The technical note “Importance of the Tail in Truck Weight Modeling for Bridge Assessment” by OBrien, Enright, and Getachew, based on extensive WIM measurements from two European sites, shows the sensitivity of the characteristic traffic load effects to the fitting process of statistical distributions to histograms of weight measurements. The authors propose a semiparametric fitting procedure by making a direct use of the measured histogram with reliable and sufficient data and parametric fitting to a statistical distribution in the tail region where there are less data.
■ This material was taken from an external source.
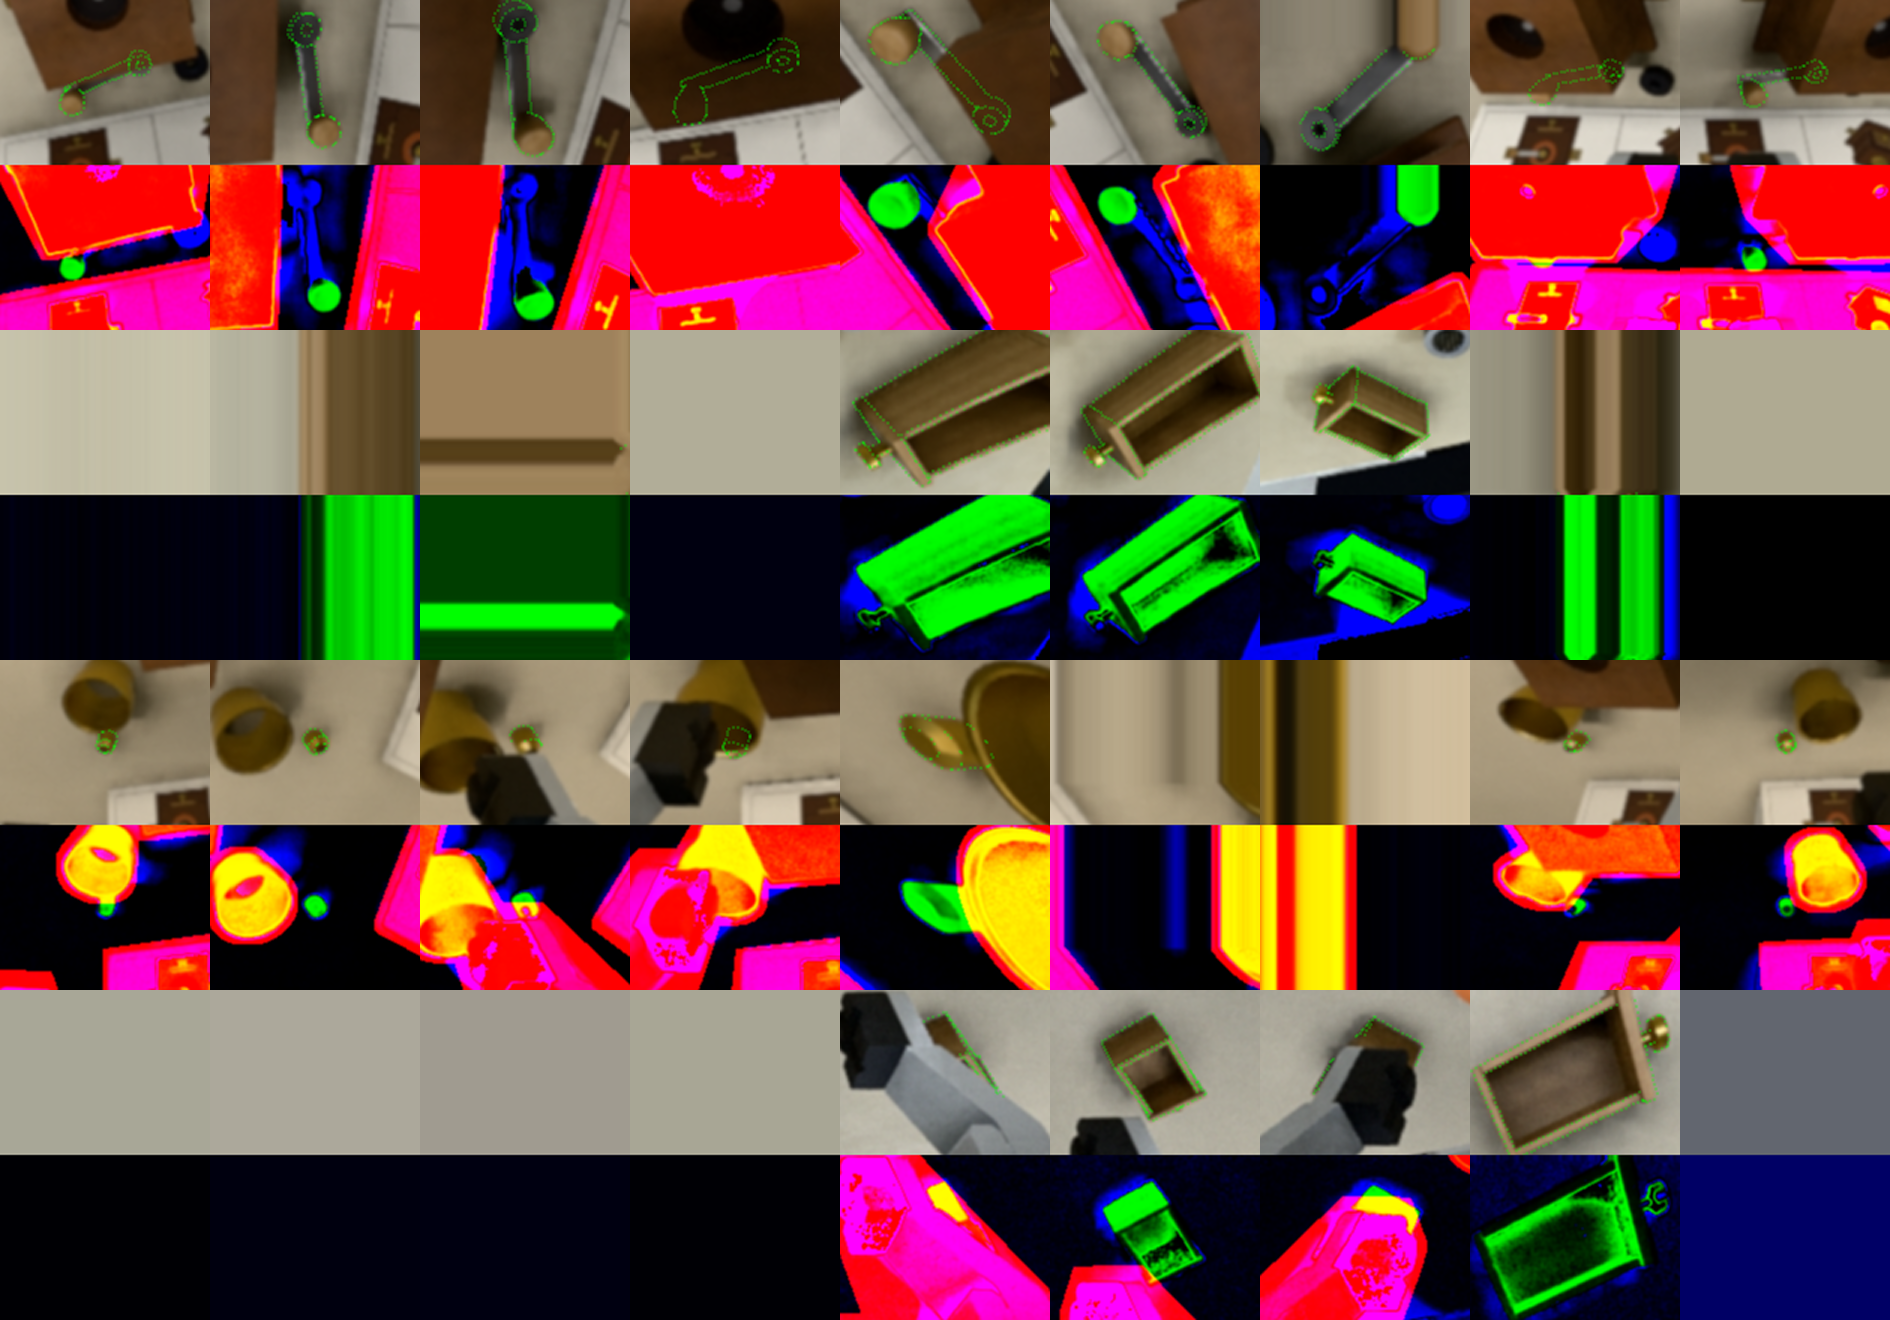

The final three articles include two discussions and one closure. In the discussion of “Live Load Radial Moment Distribution for Horizontally Curved Bridges” by Woo, Laman, and Linzell, the discusser Abrahams points to confusion in the paper over the application of trucks and lane loads as per AASHTO Standard Specifications and the AASTHO LRFD code. The authors have provided a closure to the discussion on “Live Load Radial Moment Distribution for Horizontally Curved Bridges.” In the discussion of “Damage Localization and Finite-Element Model Updating Using Multiresponse NDT Data” by Sanayei et al., the discussers Yi and Wang raise several issues about the damage localization and finite-element updating approaches using multiresponse NDT data, including the differences between stiffnesses identified by using static and dynamic data, lack of data quality check, objective error function not including the weights on the level of different measurements errors, and grouping of connections into “outer” and “inner” connections.